Yue Jiang, Dong Guicheng, He Chunyan, Chen Jie, Liu Yinghui, Peng Renxiu
Department of Pharmacology, Basic Medical School of Wuhan University, Wuhan, China.
Toxicology. 2009 Oct 29;264(3):185-91. doi: 10.1016/j.tox.2009.08.006. Epub 2009 Aug 13.

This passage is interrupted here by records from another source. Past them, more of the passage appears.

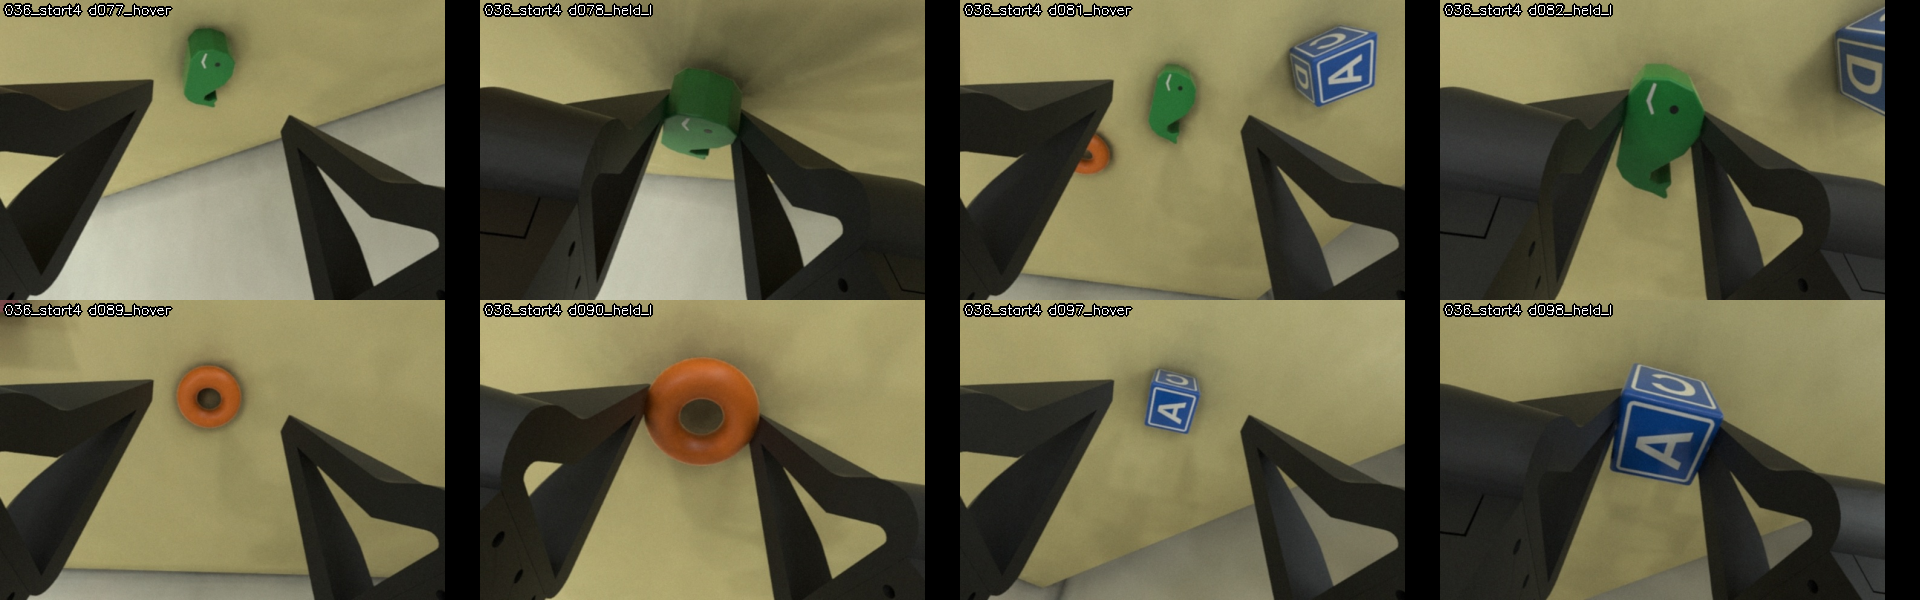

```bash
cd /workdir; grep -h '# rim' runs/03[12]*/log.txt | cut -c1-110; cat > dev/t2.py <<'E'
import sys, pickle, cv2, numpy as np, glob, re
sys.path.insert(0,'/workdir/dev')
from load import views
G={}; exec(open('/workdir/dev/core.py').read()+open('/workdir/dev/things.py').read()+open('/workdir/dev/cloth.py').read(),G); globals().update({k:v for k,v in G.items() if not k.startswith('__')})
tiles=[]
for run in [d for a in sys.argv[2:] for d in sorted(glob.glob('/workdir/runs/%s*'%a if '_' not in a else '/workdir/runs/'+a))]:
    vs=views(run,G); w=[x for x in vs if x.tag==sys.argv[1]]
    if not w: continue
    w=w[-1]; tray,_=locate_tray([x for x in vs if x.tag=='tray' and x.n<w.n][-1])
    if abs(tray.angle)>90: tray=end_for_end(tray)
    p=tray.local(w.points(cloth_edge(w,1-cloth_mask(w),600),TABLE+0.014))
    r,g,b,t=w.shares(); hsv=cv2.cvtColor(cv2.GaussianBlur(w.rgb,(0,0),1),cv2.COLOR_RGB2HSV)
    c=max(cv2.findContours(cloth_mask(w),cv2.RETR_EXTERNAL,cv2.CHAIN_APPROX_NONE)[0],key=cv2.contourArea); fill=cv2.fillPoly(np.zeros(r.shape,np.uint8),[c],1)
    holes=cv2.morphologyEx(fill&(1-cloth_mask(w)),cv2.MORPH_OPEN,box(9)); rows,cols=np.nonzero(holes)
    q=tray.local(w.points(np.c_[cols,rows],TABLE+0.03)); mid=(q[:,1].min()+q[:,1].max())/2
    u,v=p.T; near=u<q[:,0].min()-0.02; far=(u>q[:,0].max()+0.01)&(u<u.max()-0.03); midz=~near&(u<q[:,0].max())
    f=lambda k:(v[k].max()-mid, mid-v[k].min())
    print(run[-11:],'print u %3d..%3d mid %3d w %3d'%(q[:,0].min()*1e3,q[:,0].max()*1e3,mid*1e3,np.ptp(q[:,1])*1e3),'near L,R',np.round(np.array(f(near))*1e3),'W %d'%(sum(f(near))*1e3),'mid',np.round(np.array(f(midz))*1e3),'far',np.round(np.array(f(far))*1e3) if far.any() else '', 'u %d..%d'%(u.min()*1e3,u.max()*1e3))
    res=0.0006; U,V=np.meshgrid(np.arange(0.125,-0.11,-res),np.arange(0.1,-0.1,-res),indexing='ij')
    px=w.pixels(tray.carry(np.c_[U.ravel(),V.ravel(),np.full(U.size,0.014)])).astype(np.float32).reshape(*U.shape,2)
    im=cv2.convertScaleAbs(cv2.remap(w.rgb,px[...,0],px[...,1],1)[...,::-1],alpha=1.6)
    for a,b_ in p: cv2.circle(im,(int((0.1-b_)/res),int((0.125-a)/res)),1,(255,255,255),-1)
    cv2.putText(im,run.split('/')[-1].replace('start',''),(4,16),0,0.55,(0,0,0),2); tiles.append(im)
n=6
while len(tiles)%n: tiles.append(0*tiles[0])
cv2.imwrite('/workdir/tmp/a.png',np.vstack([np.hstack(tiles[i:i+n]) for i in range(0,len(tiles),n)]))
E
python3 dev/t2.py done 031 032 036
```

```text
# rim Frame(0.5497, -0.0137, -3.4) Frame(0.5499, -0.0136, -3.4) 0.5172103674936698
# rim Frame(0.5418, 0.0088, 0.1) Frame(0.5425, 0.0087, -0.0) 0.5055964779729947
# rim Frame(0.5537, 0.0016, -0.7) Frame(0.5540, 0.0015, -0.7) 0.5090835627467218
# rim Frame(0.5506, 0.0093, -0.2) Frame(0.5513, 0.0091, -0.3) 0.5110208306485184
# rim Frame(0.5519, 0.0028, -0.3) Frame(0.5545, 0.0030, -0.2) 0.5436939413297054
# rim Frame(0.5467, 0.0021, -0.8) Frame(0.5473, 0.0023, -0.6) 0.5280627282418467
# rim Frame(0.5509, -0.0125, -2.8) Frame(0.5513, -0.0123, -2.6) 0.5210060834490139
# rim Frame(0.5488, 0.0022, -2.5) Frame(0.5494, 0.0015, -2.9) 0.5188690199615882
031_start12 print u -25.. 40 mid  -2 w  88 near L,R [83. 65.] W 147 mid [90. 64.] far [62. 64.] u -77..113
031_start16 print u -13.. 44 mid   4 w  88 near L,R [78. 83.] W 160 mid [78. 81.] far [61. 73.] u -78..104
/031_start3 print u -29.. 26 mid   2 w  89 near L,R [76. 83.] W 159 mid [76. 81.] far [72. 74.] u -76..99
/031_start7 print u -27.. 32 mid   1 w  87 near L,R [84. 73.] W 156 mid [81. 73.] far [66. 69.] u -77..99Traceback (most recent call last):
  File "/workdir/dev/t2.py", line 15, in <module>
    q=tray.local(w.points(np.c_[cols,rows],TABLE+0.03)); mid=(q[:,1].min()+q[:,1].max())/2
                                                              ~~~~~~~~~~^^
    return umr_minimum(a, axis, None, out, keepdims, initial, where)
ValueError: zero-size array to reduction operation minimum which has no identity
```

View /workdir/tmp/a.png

Isoniazid is a widely used drug for the treatment of tuberculosis, but hepatotoxicity is a major concern during treatment. Thiopronin contains an SH-group and is generally considered an antioxidant. The aim of the present study was to investigate the effects of thiopronin during liver injury and DNA damage induced by isoniazid. Rats were injected daily with isoniazid (100 mg/kg, i.p.) for 21 days with or without thiopronin co-administration (60 mg/kg, i.p.) from day 11 to day 21. The influence of thiopronin on isoniazid-induced DNA oxidative damage was analyzed in precision-cut rat liver slices by HPLC-MS/MS. Thiopronin prevented isoniazid-induced hepatotoxicity, indicated by both diagnostic indicators of liver damage (alanine aminotransferase and aspartate aminotransferase) and histopathological analysis. In vivo, thiopronin significantly inhibited isoniazid-induced CYP2E1 activity as assessed by both chlorzoxazone hydroxylase and aniline hydroxylase (p<0.001). Thiopronin concentration-dependently inhibited CYP2E1-dependent aniline hydroxylation, and the Dixon plots suggest that thiopronin is a competitive inhibitor of CYP2E1. Thiopronin markedly attenuated isoniazid-induced inhibition of the detoxification system through cytosolic glutathione S-transferases (GSTs), including mu GST and alpha GST. In precision-cut liver slices, the free radical scavenging activity of thiopronin reduced the generation of DNA adducts induced by isoniazid (p<0.05). Altogether, these results suggest that thiopronin exerts its hepatoprotective activity against isoniazid-induced hepatotoxicity by inhibiting the production of free radicals in addition to its role as a scavenger. Thiopronin may reduce free radical generation via inhibition of hepatic CYP2E1 and increase the removal of free radicals directly or through the induction of cytosolic GSTs.
异烟肼是一种广泛用于治疗结核病的药物,但肝毒性是治疗期间的主要关注点。硫普罗宁含有巯基,通常被认为是一种抗氧化剂。本研究的目的是调查硫普罗宁在异烟肼诱导的肝损伤和DNA损伤过程中的作用。从第11天至第21天,大鼠每天腹腔注射异烟肼(100mg/kg),共21天,部分大鼠同时腹腔注射硫普罗宁(60mg/kg)。通过HPLC-MS/MS分析硫普罗宁对异烟肼诱导的大鼠肝切片DNA氧化损伤的影响。硫普罗宁可预防异烟肼诱导的肝毒性,这通过肝损伤诊断指标(丙氨酸转氨酶和天冬氨酸转氨酶)及组织病理学分析得以证实。在体内,通过氯唑沙宗羟化酶和苯胺羟化酶评估,硫普罗宁显著抑制异烟肼诱导的CYP2E1活性(p<0.001)。硫普罗宁浓度依赖性地抑制CYP₂E₁依赖的苯胺羟化,狄克逊图表明硫普罗宁是CYP2E1的竞争性抑制剂。硫普罗宁显著减轻异烟肼诱导的通过胞质谷胱甘肽S-转移酶(GSTs)包括μGST和αGST的解毒系统抑制。在精密肝切片中,硫普罗宁的自由基清除活性减少了异烟肼诱导的DNA加合物的生成(p<0.05)。总之,这些结果表明,硫普罗宁除了作为清除剂外,还通过抑制自由基的产生发挥其对异烟肼诱导的肝毒性的肝保护活性。硫普罗宁可能通过抑制肝CYP2E1减少自由基生成,并直接或通过诱导胞质GSTs增加自由基的清除。